One meter, one may think is trivial. I may seem petty. But the affected area is 150 meters long, and many vines I was growing there — rightfully on my land — were cut down just before I was about to use them. In effect, it was all very frustrating and annoying to loose my work for the year.
I am yet, fundamentally a realist. I have again seen I have to adapt to local realities, and I will never grow vines in that space again simply to avoid loss due to stupidity — which is of itself means I still loose, since i lost the free use of part of my own usable land simply because of the local ignorance of others.
But also, yes, despite my internal protests, I find myself building a fence.
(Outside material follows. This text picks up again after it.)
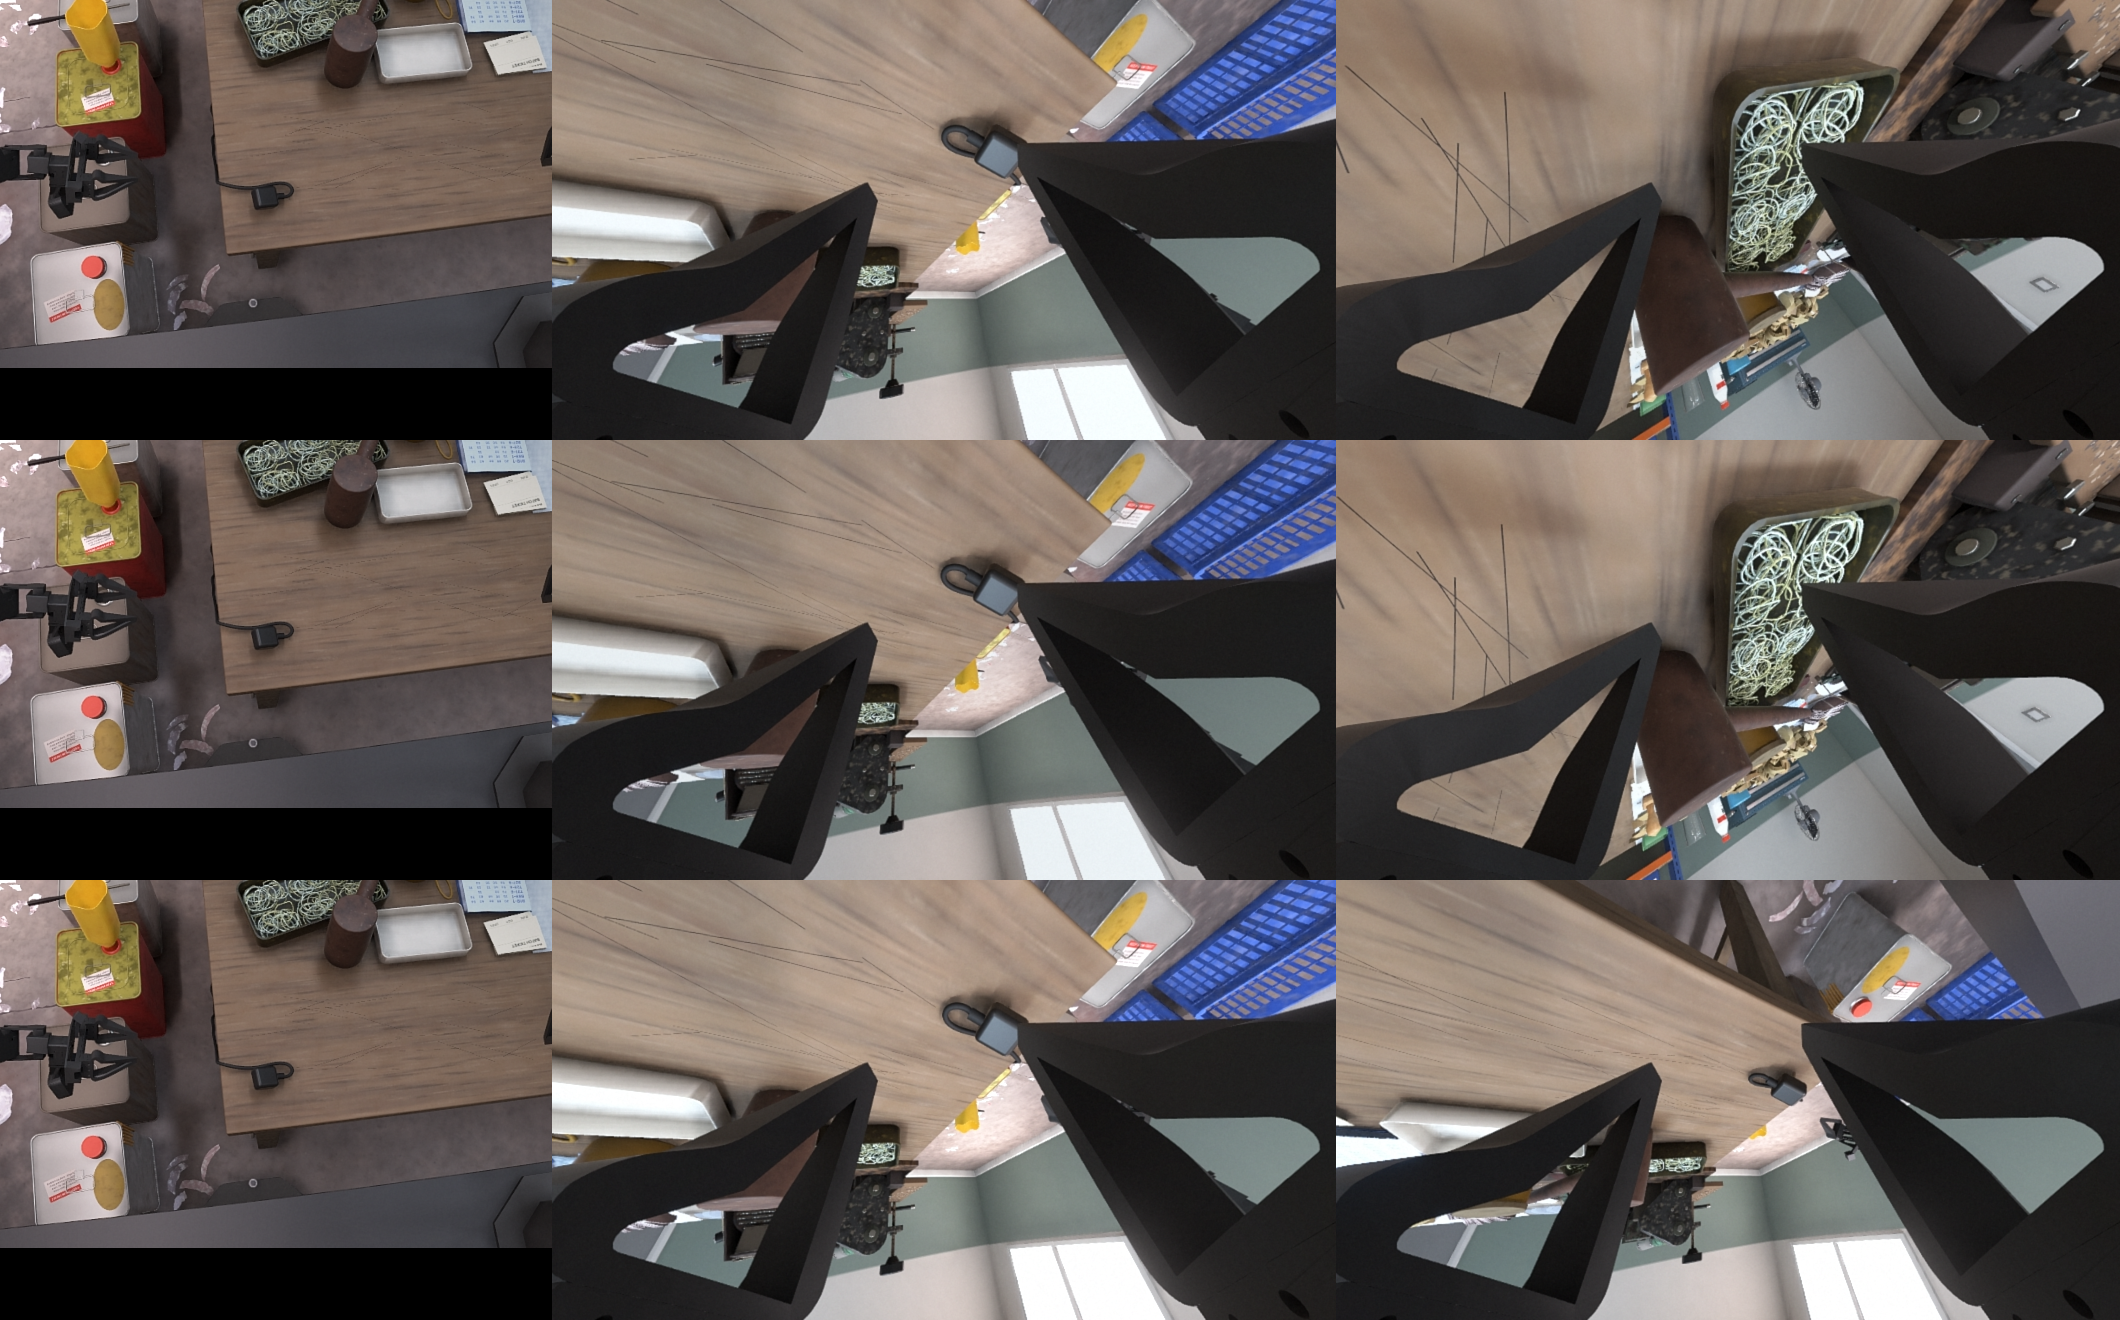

To keep out, to protest, and to prevent damage to my property by, ironically it seems ….. Hungarians. I am not happy about it. But here we are.
… Something there is that doesn’t love a wall,
That wants it down.” I could say “Elves” to him,
But it’s not elves exactly, and I’d rather
He said it for himself.
I wasn’t sure where you were going with this post at first, but now I see.
Yulia and I have had similar issues. We bought a property in Ukraine two and a half years ago and have found ourselves building fences too. In the spring our neighbor’s chickens crossed onto our land and tore up a freshly planted garden bed that took Yulia a couple of days to plant. Most recently, a neighbor’s teenage boy tried to whip our dog. The whole family apologized, but we’re still left feeling exposed and want to get a higher front fence up as soon as possible.
We also find that the locals say one thing when it comes to the law or facts, but it’s best not to listen to them all the time.